Sustainability programs are plentiful and important in helping people build more responsibly. However, obtaining the different building certifications can be cumbersome and expensive, making the prospect unreachable for many. We’ve seen the narrative of chasing the ultimate sustainable building play out repeatedly, only to be value-engineered when costs start rising. It’s frustrating for everyone and goes against our belief that we are responsible for our work’s impact on the environment. Earlier this year, Michael Petrovick Architects set a goal to take a more active role in educating our clients on the importance of building sustainably. Last month, we had an epiphany.
Finding the one opportunity for a project to be more sustainable is a worthy goal.
Three people from our office had the opportunity to attend sustainability conferences in April. Mike and Hunter headed to Building Energy Boston, hosted by NESEA, and Cory attended Better Building by Design, hosted by Efficiency Vermont. The takeaways from both conferences were similar, and for MPA staff centered around the idea that doing something is way better than doing nothing. Here are our takeaways:
- Deep retrofits aiming to get an old building to net-zero carbon aren’t always the right financial approach. In a cost-benefit analysis, the cost of new insulation, triple pane windows, and an airtight facade often outweighs the cost savings the owner can expect to recoup through reduced energy costs.
- In 2040, 60 percent of the building stock will include the buildings we see today. That means we need to get smart about upgrading these older buildings’ energy efficiency cost-effectively, and it probably means that the majority will not be able to achieve net zero.
- A Pretty Good House is good enough in many cases. Pretty Good House has a framework and guidelines for achieving an energy-efficient home that makes sense for you financially. A critical concept with this framework is to build the house you need, which is likely much smaller than the house you think you want.
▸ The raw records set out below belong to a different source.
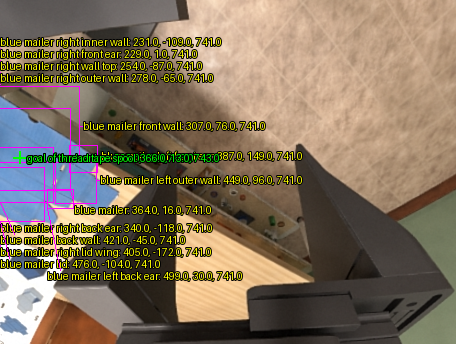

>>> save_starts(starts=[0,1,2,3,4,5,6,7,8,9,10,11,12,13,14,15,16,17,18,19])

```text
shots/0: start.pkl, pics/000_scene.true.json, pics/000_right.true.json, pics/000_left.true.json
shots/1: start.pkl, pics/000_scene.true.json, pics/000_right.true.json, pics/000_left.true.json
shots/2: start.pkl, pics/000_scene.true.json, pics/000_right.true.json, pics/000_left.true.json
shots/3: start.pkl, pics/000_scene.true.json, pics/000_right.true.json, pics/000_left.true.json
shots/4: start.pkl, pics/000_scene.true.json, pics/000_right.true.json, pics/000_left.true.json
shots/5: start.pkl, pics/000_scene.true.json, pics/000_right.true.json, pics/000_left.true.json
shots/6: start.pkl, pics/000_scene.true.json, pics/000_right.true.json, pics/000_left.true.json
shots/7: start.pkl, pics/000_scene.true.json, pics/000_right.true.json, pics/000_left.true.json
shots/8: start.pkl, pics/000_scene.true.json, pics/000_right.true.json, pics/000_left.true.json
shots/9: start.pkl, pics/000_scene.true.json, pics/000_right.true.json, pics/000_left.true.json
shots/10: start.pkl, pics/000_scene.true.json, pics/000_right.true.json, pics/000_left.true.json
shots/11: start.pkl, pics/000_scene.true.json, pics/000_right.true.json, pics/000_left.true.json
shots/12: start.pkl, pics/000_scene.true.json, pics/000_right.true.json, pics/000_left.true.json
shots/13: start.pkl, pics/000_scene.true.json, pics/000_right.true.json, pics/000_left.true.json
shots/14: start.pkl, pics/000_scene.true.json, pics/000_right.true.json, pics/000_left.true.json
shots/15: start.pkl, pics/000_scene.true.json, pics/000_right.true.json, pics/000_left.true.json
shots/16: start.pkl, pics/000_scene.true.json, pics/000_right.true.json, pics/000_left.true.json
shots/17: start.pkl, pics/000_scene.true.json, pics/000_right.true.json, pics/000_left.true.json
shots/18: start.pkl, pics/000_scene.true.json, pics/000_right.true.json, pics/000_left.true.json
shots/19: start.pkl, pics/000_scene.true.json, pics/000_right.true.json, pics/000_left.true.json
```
- Information sharing is critical to building more sustainably. There was a common trait among the people attending these conferences. Everyone was eager to share information to better the profession, from a wall detail to a database of embedded carbon in materials.
- We need to be cognizant of both embodied carbon and operational carbon. Embodied carbon includes everything that goes into getting the building built (materials, manufacturing of those materials, delivery of the materials to the site, and energy used during construction). Operational carbon is the energy needed to operate the building daily (heating and cooling, electricity, and water use). We need to do a better job of constructing buildings out of materials that make environmental sense. That starts with limiting concrete and steel.
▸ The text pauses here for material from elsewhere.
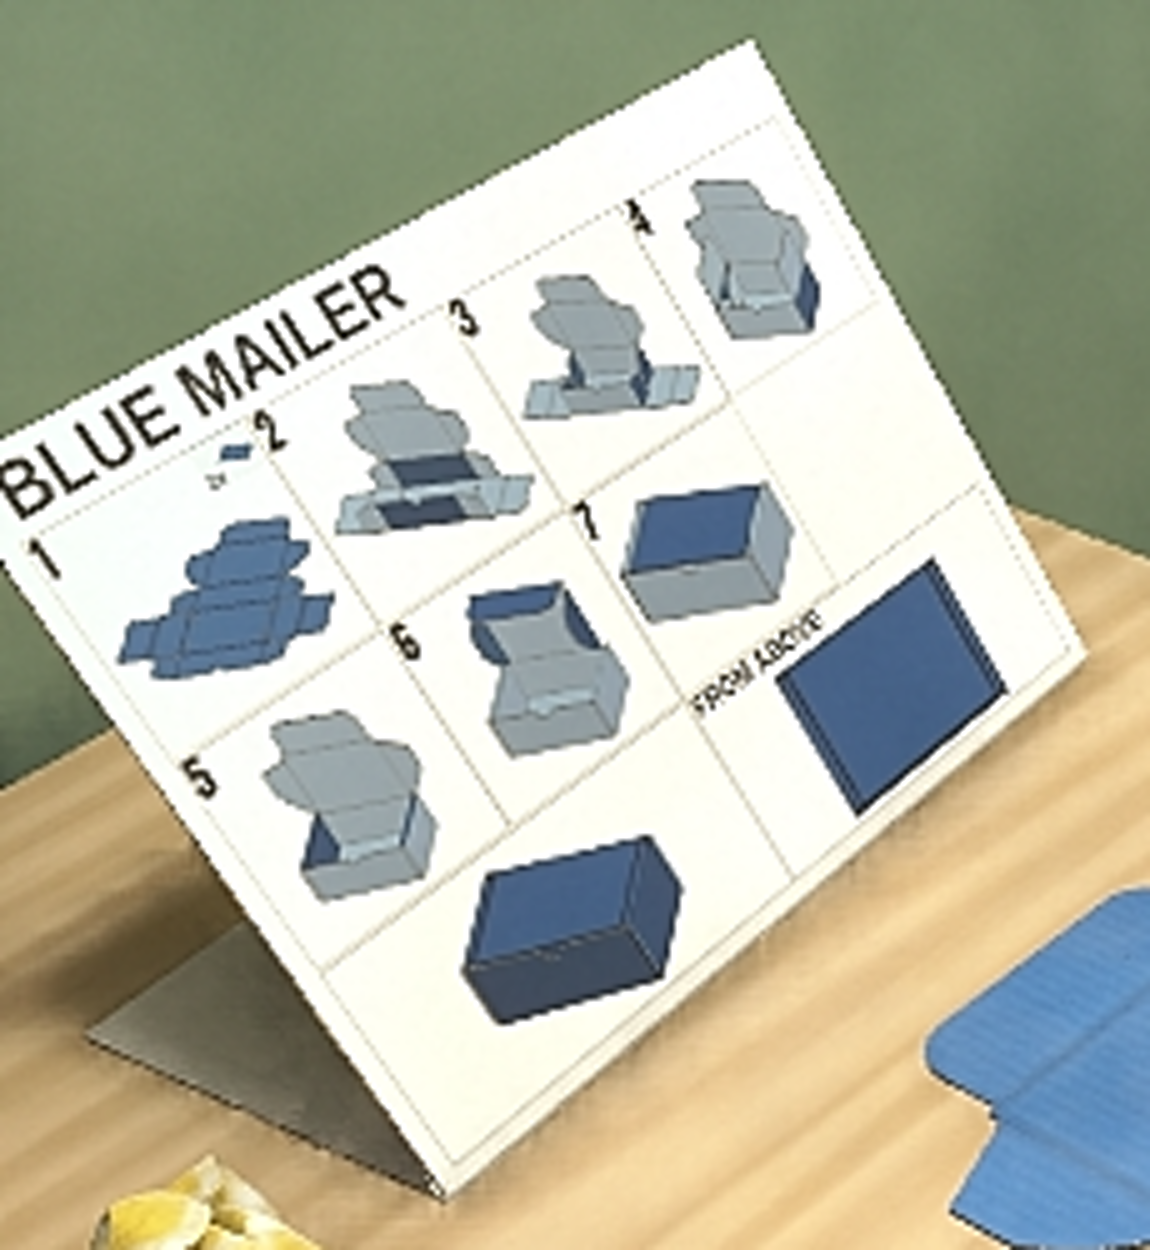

There is a place for formal certifications, particularly in providing frameworks for meeting sustainability goals. Here’s an overview of some of the more recognized programs.
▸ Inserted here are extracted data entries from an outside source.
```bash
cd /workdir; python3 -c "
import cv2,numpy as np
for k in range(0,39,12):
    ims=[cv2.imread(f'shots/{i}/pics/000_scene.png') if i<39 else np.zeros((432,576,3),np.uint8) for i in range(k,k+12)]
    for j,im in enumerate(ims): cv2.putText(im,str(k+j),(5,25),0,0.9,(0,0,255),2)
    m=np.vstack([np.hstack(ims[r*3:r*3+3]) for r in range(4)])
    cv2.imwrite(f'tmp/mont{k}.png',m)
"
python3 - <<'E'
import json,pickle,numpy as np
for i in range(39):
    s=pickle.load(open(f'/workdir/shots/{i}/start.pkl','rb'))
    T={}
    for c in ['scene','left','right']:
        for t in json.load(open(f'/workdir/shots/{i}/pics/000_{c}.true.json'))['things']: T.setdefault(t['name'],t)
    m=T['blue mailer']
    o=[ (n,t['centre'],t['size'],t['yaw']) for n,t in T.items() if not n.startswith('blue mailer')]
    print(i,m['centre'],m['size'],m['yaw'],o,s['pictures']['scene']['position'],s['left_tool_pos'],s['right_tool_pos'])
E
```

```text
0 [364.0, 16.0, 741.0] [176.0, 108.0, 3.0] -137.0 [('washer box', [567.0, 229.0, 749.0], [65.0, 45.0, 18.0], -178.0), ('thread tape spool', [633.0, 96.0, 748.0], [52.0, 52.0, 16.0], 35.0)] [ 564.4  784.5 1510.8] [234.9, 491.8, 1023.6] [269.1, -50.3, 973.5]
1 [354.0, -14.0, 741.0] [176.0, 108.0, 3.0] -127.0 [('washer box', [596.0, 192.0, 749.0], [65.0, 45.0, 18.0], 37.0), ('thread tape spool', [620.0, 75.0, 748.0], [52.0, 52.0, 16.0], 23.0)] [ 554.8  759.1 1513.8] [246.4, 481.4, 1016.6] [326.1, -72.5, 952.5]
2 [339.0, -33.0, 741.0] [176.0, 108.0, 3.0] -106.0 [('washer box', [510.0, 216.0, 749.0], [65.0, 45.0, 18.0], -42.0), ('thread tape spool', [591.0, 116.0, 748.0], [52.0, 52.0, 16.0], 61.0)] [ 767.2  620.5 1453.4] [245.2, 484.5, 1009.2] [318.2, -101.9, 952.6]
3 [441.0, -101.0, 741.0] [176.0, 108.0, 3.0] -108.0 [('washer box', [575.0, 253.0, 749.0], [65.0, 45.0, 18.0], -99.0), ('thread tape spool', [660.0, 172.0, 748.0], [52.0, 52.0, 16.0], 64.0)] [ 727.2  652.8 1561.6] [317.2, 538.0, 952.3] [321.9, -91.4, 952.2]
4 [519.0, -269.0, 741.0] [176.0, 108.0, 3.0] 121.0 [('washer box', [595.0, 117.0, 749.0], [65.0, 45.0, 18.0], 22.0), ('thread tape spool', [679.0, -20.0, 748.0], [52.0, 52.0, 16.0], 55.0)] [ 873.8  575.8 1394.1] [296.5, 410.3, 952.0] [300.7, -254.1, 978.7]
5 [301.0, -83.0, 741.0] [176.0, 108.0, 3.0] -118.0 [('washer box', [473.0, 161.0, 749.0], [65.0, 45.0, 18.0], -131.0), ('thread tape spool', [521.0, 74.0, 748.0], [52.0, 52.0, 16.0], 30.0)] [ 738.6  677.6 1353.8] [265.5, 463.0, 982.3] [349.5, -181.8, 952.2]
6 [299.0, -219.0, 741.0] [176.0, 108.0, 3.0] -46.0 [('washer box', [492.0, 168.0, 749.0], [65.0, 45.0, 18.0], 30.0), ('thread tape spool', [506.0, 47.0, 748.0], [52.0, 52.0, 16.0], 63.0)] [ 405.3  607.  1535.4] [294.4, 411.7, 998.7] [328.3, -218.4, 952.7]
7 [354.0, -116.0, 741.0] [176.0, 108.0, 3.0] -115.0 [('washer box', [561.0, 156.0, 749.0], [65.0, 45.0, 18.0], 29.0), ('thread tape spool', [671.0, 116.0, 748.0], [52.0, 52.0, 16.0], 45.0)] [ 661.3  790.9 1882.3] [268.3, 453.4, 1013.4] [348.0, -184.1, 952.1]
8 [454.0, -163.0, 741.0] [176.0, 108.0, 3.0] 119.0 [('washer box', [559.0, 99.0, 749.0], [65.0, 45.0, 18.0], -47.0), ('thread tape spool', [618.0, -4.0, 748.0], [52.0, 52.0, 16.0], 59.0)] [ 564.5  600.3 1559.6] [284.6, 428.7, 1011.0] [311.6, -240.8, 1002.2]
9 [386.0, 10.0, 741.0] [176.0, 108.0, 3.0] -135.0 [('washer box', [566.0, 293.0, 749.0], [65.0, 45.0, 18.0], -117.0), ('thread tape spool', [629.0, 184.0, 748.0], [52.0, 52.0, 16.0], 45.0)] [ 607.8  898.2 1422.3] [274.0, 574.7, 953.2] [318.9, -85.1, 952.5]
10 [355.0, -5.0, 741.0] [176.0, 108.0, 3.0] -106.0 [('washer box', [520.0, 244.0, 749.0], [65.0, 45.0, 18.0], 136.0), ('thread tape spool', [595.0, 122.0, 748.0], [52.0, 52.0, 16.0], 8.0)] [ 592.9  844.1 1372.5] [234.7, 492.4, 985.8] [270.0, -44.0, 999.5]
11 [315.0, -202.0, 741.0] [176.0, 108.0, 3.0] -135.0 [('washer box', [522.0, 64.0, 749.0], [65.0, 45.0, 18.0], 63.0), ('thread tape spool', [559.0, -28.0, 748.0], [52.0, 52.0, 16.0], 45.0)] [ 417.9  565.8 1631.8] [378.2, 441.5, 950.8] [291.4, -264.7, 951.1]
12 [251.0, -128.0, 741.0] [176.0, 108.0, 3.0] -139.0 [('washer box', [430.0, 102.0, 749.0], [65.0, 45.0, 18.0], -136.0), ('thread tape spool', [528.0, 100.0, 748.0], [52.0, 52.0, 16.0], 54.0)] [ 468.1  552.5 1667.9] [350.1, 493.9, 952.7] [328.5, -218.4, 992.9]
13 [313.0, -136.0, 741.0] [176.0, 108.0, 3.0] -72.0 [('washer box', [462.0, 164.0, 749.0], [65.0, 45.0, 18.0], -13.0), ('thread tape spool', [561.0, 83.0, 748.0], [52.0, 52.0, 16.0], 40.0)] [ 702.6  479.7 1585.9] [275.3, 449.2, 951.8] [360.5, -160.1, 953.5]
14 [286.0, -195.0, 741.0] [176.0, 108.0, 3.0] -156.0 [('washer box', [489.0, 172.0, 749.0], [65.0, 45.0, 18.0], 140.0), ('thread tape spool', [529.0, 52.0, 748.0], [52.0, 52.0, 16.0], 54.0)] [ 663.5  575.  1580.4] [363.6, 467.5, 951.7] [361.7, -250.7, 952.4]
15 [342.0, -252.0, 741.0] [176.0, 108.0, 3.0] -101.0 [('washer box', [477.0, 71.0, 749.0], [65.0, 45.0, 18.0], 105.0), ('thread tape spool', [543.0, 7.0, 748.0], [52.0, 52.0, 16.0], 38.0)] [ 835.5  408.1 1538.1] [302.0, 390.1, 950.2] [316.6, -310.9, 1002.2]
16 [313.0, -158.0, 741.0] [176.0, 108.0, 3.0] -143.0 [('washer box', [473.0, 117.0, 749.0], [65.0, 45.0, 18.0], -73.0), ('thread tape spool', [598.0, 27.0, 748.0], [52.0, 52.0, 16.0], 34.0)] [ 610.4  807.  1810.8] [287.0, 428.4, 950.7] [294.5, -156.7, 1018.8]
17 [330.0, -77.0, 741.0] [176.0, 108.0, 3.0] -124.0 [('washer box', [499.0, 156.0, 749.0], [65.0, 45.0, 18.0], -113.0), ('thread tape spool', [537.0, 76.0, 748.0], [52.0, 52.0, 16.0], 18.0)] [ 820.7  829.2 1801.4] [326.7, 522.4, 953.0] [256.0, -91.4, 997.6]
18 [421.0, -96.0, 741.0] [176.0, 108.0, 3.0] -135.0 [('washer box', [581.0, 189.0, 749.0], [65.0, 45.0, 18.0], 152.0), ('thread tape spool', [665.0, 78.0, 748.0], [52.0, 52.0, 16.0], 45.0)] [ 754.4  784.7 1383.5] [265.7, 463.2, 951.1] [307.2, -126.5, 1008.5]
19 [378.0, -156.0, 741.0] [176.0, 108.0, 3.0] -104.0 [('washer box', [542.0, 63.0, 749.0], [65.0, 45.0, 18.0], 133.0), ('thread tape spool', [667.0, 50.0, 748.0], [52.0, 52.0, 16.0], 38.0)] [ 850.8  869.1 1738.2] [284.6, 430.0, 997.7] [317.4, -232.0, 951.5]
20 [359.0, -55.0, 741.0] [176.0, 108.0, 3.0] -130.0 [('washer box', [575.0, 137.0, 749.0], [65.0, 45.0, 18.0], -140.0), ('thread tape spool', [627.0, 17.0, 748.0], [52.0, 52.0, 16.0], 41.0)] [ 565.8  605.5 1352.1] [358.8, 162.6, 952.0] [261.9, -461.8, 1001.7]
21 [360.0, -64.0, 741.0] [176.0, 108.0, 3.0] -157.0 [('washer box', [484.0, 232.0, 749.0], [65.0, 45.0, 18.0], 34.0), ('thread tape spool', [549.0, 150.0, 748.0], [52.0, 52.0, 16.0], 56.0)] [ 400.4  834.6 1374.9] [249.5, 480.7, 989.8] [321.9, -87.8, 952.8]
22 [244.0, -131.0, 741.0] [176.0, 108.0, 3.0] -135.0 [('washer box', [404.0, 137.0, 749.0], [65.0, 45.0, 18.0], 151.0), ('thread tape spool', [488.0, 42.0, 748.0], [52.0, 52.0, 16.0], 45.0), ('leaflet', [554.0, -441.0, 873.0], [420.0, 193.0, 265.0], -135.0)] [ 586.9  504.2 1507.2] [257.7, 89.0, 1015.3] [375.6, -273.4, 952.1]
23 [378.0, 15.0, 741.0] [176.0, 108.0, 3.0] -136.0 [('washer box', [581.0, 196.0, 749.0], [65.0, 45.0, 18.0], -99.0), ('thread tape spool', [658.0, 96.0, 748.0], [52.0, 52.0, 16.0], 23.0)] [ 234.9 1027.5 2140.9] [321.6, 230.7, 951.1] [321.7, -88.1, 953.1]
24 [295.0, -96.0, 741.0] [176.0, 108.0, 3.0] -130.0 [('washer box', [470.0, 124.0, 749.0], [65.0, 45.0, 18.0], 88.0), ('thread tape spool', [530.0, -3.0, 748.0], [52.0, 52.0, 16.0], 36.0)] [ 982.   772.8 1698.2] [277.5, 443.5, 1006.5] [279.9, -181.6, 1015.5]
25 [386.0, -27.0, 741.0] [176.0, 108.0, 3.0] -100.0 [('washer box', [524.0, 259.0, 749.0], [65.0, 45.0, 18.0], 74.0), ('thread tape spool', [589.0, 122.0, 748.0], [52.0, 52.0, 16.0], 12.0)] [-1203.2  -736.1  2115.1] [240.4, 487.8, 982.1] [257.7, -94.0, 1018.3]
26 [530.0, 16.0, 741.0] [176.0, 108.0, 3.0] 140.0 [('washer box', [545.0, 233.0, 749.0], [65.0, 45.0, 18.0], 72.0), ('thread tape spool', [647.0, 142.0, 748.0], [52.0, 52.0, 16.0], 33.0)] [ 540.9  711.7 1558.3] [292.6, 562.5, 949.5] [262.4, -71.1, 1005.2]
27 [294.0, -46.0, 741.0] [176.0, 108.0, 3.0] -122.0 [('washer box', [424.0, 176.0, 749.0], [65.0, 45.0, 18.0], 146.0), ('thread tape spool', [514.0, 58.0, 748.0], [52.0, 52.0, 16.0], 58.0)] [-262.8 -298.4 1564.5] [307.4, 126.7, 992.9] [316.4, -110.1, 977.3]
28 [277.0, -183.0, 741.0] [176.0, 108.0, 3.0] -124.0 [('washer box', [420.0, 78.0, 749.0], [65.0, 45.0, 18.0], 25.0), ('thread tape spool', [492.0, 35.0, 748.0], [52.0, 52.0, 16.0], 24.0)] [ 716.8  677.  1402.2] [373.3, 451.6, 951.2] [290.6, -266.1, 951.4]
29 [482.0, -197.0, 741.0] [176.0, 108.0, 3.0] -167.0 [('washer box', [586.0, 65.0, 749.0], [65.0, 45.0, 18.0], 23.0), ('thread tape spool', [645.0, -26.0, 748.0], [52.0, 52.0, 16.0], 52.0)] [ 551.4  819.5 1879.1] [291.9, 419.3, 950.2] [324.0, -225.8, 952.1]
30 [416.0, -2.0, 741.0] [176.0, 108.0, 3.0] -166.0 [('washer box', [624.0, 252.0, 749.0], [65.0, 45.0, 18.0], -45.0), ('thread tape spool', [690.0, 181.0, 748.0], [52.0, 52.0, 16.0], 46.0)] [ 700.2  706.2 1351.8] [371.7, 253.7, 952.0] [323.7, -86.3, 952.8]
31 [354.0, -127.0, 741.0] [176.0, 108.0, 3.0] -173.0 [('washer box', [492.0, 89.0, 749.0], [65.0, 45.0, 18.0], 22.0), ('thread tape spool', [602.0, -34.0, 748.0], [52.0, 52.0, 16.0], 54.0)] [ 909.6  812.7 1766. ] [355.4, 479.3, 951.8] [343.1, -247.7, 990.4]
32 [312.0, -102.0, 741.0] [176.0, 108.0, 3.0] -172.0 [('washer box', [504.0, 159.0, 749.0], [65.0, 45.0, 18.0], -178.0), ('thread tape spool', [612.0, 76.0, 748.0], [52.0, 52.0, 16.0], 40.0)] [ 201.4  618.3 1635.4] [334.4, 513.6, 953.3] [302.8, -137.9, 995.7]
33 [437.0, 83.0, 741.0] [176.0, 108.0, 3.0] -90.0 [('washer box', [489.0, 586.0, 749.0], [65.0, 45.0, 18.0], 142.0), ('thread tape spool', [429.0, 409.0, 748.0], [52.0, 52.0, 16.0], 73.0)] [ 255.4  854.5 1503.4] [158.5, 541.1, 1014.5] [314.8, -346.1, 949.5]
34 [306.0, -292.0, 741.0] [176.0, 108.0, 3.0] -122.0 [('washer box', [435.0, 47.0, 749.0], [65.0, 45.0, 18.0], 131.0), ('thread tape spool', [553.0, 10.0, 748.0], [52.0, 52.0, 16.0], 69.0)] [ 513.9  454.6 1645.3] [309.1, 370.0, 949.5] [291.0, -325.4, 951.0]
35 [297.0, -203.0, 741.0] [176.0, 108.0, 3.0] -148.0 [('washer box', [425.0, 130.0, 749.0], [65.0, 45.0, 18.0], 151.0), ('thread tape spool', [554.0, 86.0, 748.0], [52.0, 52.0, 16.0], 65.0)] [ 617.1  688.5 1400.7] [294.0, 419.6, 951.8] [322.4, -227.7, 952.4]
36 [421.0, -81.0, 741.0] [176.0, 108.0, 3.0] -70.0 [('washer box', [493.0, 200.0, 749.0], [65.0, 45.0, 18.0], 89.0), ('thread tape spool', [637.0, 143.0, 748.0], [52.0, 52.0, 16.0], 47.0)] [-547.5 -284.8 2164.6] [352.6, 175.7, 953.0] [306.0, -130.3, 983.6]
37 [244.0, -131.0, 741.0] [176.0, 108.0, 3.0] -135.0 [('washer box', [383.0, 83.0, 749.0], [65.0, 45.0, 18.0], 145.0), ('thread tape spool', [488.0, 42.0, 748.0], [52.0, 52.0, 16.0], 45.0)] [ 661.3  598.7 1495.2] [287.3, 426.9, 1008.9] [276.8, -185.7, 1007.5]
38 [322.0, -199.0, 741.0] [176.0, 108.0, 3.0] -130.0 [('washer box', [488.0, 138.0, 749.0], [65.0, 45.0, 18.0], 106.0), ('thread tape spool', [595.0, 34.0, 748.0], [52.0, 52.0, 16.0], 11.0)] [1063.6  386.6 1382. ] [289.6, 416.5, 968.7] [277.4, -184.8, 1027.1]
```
Leadership in Energy and Environmental Design (LEED): This is one of the world’s most widely recognized green building certification programs. It provides a framework for designing, constructing, and operating sustainable buildings.
WELL Building Standard: This certification promotes human health and wellness in buildings by addressing factors such as air quality, water quality, lighting, and comfort.
Green Globes: This web-based program provides an interactive assessment and rating tool to evaluate the environmental performance of buildings in the United States.
Living Building Challenge: This certification focuses on creating buildings that operate as self-sufficient, regenerative ecosystems that enhance the surrounding environment and support human health and wellbeing.
Energy Star: This certification program is managed by the U.S. Environmental Protection Agency (EPA) and focuses on promoting energy efficiency in buildings.
Passive House: This standard is based on maximizing energy efficiency, minimizing environmental impact, and ensuring indoor air quality and comfort. Buildings that meet the Passive House standard are highly energy-efficient, with minimal heating and cooling requirements, resulting in lower energy bills and reduced carbon emissions.
Keep an eye out for more articles like this as we continue to meet our goal of educating our clients about small changes they can make to achieve big environmental gains.